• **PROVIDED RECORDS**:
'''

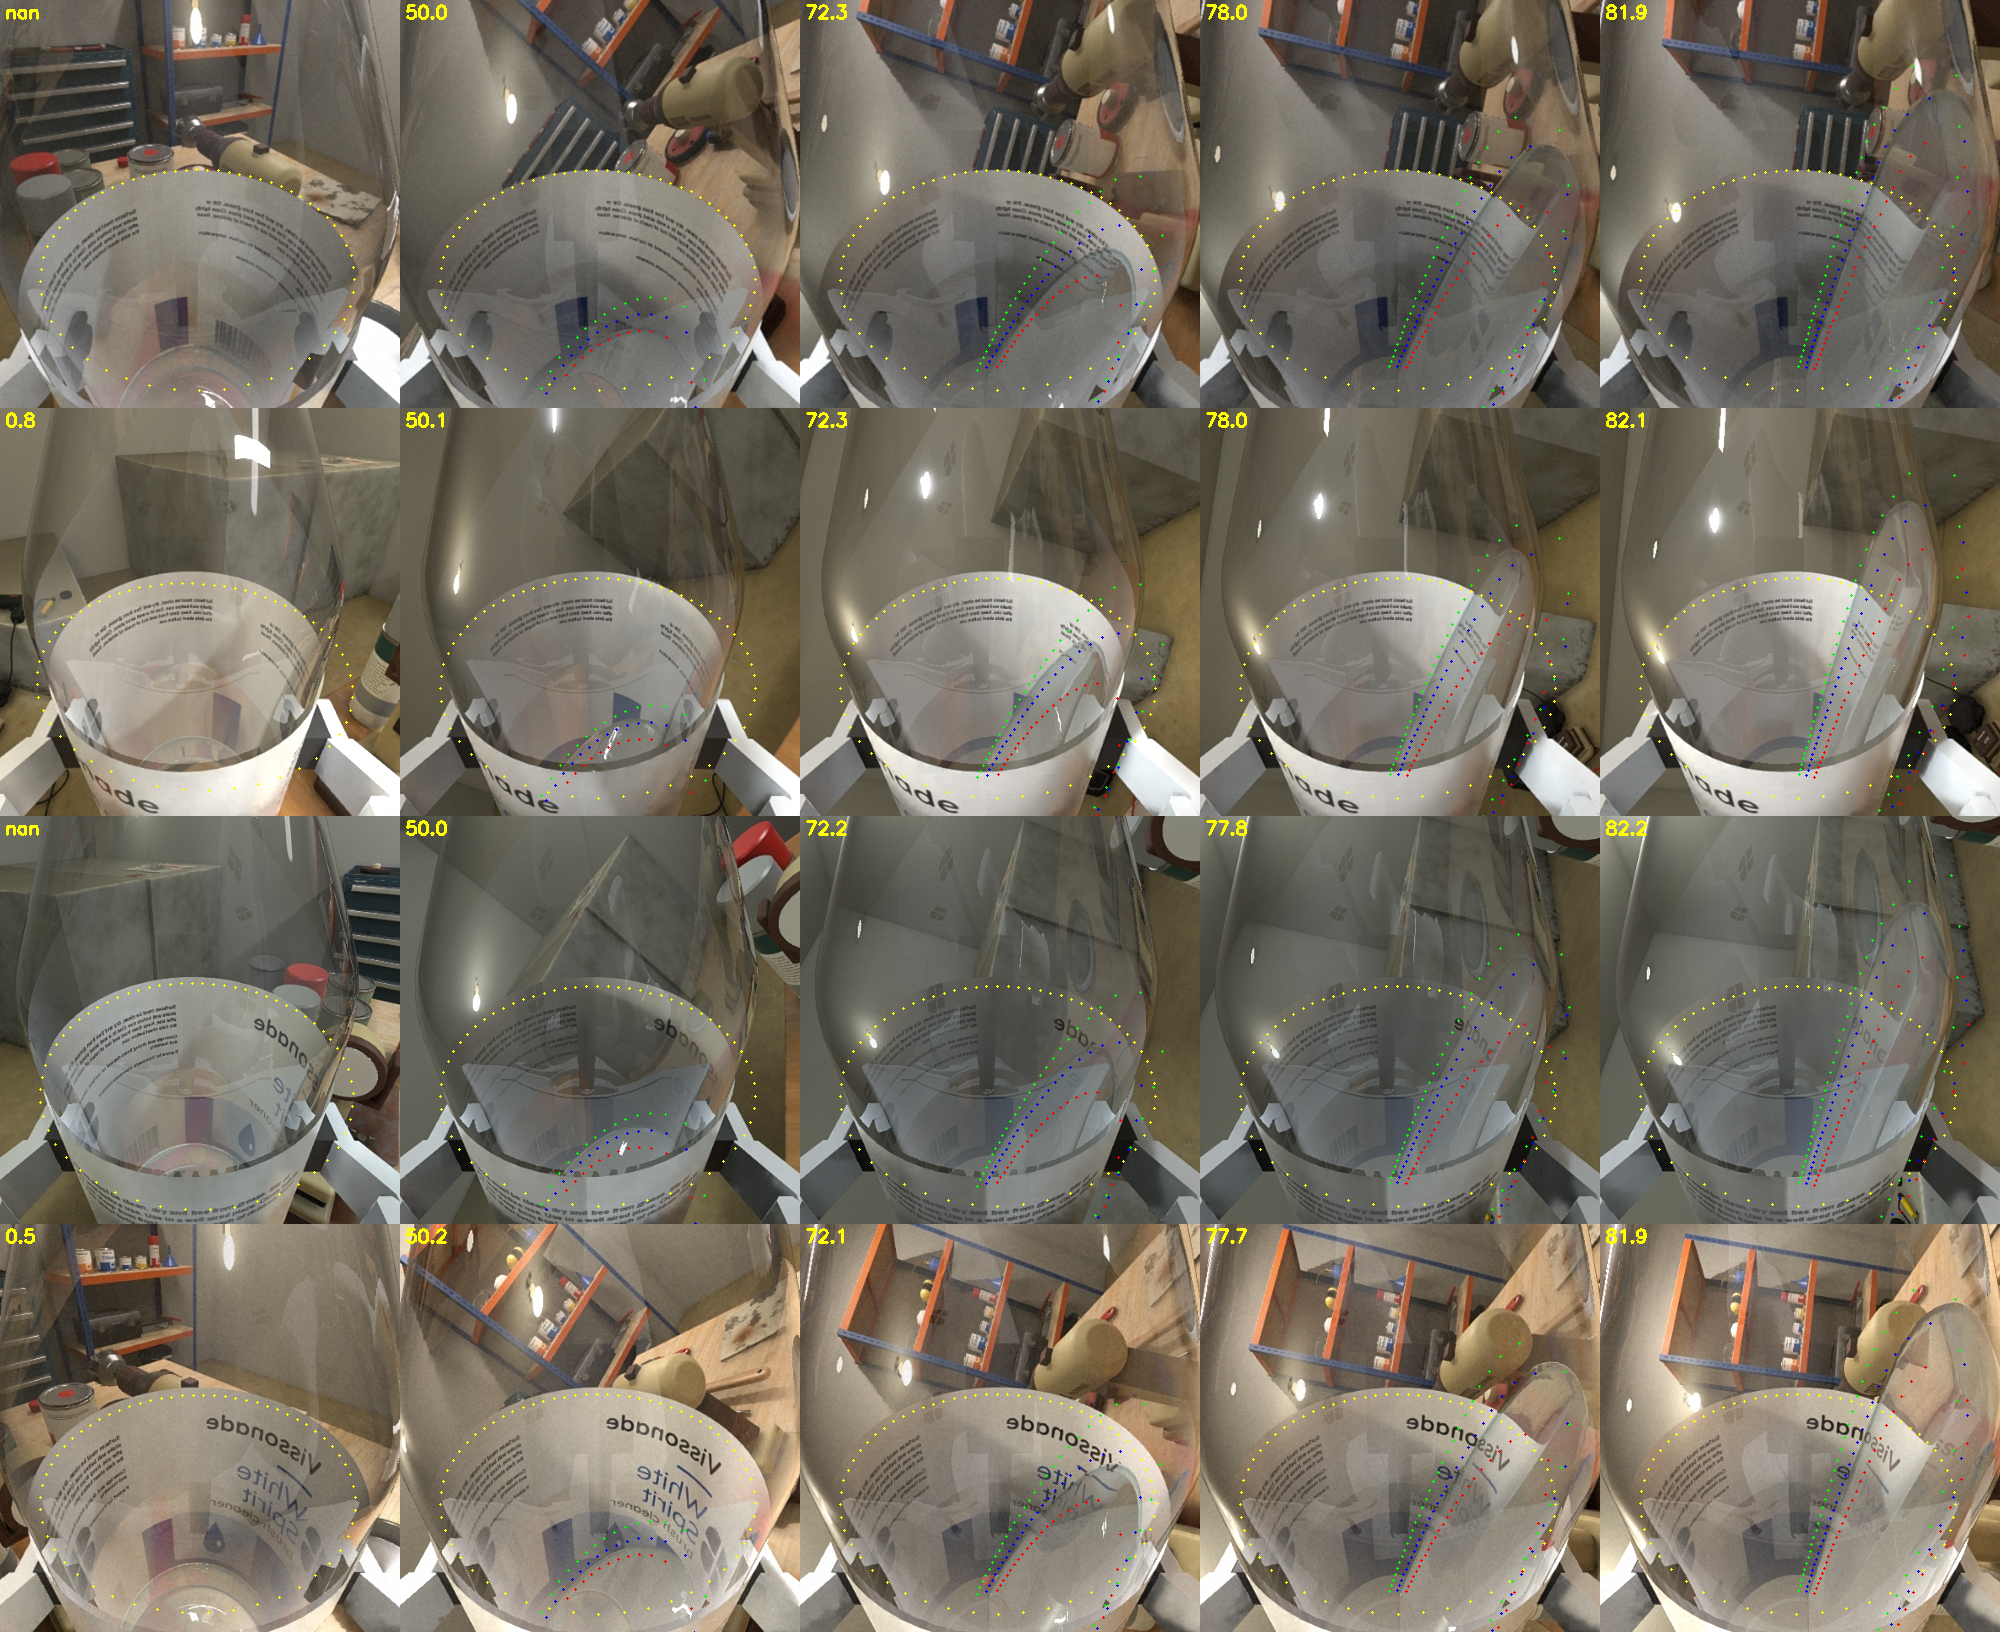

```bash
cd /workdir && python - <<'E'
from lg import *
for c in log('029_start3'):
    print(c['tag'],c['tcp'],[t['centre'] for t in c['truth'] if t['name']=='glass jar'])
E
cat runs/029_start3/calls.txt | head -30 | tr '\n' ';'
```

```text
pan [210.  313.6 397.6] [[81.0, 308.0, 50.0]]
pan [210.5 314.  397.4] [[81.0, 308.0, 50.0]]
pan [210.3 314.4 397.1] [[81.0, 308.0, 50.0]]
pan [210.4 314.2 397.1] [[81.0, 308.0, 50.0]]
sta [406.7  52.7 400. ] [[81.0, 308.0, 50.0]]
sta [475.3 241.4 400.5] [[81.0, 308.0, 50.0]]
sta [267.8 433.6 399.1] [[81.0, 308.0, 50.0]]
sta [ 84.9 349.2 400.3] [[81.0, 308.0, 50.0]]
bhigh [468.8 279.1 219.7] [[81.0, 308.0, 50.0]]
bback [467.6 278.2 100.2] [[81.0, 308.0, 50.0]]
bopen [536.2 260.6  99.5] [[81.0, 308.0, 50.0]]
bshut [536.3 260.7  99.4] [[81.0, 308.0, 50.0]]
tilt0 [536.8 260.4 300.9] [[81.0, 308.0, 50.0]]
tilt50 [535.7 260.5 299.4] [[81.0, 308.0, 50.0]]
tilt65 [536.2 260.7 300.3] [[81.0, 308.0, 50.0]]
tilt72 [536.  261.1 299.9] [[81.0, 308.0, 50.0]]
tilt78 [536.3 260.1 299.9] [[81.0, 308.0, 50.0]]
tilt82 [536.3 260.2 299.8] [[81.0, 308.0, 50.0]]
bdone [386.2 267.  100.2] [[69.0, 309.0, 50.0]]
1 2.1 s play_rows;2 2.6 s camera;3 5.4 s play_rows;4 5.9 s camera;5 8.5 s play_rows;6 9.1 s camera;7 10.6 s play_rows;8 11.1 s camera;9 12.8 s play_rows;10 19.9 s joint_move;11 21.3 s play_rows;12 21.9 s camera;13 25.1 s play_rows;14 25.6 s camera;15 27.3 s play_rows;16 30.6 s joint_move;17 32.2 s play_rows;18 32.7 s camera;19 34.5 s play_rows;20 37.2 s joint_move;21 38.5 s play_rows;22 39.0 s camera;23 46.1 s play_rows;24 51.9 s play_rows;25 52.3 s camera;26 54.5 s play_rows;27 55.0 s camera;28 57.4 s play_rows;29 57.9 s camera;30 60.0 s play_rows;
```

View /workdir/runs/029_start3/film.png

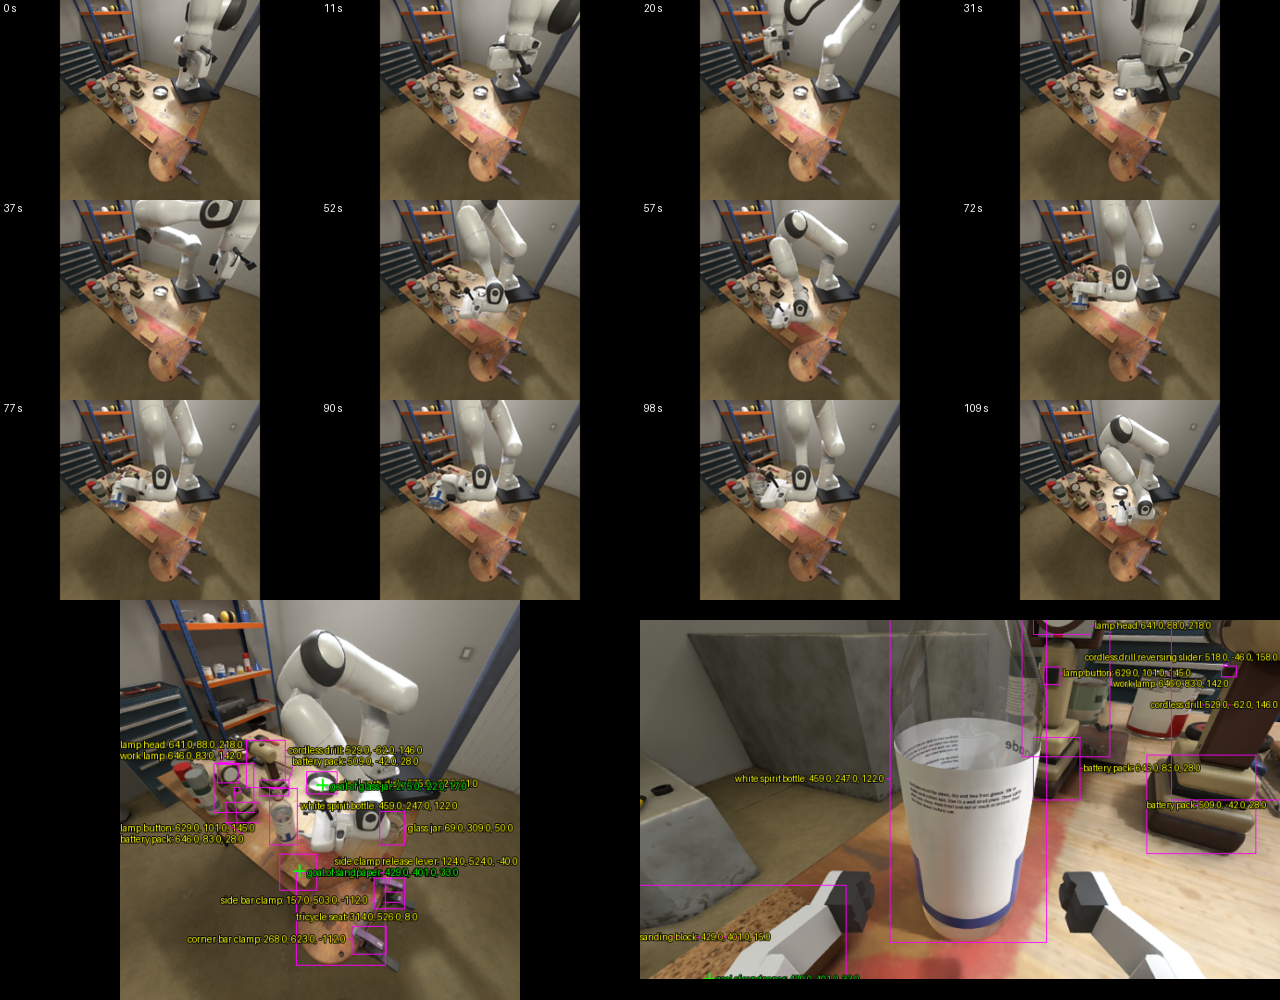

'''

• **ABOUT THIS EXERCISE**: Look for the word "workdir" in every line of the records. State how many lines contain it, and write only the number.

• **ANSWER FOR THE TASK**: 2